To that end it is necessary that $7$ and $26$ are coprime. Simply stated this is a consequence of the fundamental theorem of arithmetic (=uniqueness of prime factorization of integers): multiplying an integer by seven will not make it divisible by $26$ unless it already is. The same conclusion can be reached by using a modular inverse of $7$. You have hopefully seen how that can be found (when it exists) using the extended Euclidean algorithm, so I simply make the observation that $$ 7\cdot15=105=1+4\cdot26\equiv1\pmod{26}. $$ How does this help? Repeating the above logic we see that because $7\cdot15=105$ the congruence $(2)$ implies the congruence $$ 105x\equiv105y\pmod{26}\tag{3}. $$ But on the left hand side of $(3)$ we have $105x\equiv x$ and on the right hand side we have $105y\equiv y$, because both $104x$ and $104y$ are divisible by $26$ for all integers $x,y$. Thus $(3)\implies(1)$, and we are done.
Addressing the question of finding the key matrix (the question was edited by the OP as it turned out that he had made an unlucky choice of two ciphertex/plaintext pairs)
$$ \left(\begin{matrix} 11 & 21 \\ 4 & 3 \end{matrix} \right)*\left( \begin{matrix} a & b \\ c & d \end{matrix} \right)= \left(\begin{matrix} 25 & 23 \\ 3 & 18 \end{matrix}\right). $$
You can solve this system of congruences any logical way you can/want. I show how to do it using the inverse matrix. The general recipe for inverting a $2\times2$ matrix (hopefully you have seen this in linear algebra or elsewhere) is $$ \left(\begin{matrix} a_{11} & a_{12} \\ a_{21} & a_{22} \end{matrix}\right)^{-1} =\frac1{a_{11}a_{22}-a_{12}a_{21}} \left(\begin{matrix} a_{22} & -a_{12} \\ -a_{21} & a_{11} \end{matrix}\right).\tag{4} $$ Everything here makes sense in modulo $26$ arithmetic except possibly division by the determinant. As above, we can divide by an integer modulo $26$ by multiplying with the modular inverse provided that the inverse exists, i.e. provided that the number we divide by is coprime to $26$.
The determinant of your matrix $$ A=\left(\begin{matrix} 11 & 21 \\ 4 & 3 \end{matrix} \right) $$ is $\det A=33-84=-51\equiv-51+2\cdot26=1\pmod{26},$ which is, of course, equal to its own inverse.
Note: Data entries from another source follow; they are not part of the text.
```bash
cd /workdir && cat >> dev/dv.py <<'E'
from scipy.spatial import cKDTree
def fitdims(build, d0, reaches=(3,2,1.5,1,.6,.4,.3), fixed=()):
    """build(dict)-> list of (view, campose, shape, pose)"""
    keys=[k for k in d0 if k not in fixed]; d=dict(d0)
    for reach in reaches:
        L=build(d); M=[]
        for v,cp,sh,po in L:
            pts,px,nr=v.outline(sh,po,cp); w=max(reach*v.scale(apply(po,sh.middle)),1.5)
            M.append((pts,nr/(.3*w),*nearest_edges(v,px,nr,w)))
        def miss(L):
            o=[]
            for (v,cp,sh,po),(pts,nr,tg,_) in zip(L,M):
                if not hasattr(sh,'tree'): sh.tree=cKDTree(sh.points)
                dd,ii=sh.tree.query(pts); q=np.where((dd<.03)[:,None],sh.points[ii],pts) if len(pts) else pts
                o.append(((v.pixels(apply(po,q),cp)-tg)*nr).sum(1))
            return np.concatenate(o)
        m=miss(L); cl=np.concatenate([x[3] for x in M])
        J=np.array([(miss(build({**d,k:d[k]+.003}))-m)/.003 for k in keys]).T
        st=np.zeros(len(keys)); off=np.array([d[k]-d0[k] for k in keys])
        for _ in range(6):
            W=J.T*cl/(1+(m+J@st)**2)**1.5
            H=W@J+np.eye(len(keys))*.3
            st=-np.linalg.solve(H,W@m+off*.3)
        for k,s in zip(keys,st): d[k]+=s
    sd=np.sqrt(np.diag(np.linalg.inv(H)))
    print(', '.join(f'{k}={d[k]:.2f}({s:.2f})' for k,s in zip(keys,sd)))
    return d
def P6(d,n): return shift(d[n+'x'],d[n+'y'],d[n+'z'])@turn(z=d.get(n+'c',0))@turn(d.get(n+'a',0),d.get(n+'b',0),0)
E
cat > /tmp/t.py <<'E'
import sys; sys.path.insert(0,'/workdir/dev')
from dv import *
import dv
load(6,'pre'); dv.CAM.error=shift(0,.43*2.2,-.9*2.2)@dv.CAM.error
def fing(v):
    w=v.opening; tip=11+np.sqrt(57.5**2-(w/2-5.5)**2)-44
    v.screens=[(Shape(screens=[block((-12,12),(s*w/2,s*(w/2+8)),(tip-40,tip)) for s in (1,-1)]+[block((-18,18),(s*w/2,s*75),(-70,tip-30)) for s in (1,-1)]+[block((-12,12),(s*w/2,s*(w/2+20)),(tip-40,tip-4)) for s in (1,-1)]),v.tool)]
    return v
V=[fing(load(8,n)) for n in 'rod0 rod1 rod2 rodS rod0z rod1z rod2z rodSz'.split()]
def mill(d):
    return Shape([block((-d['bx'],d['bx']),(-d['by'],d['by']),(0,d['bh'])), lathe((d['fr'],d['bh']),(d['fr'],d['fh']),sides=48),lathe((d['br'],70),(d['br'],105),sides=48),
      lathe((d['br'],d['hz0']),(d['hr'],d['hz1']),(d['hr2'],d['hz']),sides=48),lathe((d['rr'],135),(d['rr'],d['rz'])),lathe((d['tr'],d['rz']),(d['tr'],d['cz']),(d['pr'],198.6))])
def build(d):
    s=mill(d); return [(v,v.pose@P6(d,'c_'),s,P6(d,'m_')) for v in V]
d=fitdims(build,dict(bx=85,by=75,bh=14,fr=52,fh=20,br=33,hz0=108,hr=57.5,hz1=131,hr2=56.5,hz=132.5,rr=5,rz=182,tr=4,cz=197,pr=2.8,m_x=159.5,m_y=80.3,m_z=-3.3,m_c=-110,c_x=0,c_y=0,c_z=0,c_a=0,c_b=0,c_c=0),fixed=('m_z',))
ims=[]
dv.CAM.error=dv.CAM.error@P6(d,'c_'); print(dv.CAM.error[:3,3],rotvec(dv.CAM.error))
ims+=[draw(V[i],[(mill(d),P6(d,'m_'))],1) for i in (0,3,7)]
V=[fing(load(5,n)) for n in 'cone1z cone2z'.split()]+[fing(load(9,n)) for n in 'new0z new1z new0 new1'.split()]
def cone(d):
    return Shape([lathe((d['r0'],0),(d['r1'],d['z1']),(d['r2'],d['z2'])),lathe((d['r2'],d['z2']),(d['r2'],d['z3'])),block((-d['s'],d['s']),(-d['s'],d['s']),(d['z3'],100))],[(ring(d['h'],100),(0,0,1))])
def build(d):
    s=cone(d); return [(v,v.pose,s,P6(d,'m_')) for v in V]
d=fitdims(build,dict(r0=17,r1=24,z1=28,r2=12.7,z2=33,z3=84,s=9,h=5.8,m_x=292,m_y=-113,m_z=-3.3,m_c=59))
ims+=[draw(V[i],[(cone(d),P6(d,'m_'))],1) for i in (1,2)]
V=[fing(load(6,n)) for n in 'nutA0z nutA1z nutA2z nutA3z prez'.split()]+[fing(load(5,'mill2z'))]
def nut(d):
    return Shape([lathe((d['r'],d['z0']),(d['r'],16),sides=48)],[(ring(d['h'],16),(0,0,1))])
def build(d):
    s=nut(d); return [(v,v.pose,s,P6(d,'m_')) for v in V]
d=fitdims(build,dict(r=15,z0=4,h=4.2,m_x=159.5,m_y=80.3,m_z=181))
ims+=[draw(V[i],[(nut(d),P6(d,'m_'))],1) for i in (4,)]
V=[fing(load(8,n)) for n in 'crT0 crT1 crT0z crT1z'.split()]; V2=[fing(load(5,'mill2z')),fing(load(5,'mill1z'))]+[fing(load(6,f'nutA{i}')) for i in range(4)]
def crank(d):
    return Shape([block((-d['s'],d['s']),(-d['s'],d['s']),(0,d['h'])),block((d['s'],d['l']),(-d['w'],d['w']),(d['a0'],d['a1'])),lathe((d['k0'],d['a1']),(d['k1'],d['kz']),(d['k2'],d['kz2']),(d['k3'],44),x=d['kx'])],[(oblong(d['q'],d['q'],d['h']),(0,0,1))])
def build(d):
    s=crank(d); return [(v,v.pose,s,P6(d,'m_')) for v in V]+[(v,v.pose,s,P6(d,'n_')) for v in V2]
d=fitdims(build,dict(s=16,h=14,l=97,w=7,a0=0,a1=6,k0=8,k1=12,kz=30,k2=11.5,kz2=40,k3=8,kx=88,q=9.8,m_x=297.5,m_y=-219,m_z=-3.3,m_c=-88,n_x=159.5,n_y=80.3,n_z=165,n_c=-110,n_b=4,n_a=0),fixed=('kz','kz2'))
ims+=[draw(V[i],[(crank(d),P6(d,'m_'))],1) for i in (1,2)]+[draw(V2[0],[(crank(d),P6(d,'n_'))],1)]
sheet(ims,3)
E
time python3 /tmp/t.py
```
Therefore $$ A^{-1}=\left(\begin{matrix} 11 & 21 \\ 4 & 3 \end{matrix} \right)^{-1}=\frac11\left(\begin{matrix} 3 & -21 \\ -4 & 11 \end{matrix} \right)\equiv \left(\begin{matrix} 3 & 5 \\ 22 & 11 \end{matrix} \right)\pmod{26}, $$ as $-21\equiv5\pmod{26}$ et cetera. We can then solve the matrix equation $(4)$ simply by multiplying it by $A^{-1}$ from the left hand side. The result is $$ \left( \begin{matrix} a & b \\ c & d \end{matrix} \right)= \left(\begin{matrix} 3 & 5 \\ 22 & 11 \end{matrix} \right) \left(\begin{matrix} 25 & 23 \\ 3 & 18 \end{matrix}\right)= \left(\begin{matrix} 90 & 159 \\ 583 & 704 \end{matrix}\right) \equiv \left(\begin{matrix} 12 & 3 \\ 11 & 2 \end{matrix}\right)\pmod{26}. $$
Leaving it to you to check all the calculations and the verification that this key matrix is compatible with the third plaintext/ciphertext pair that you have.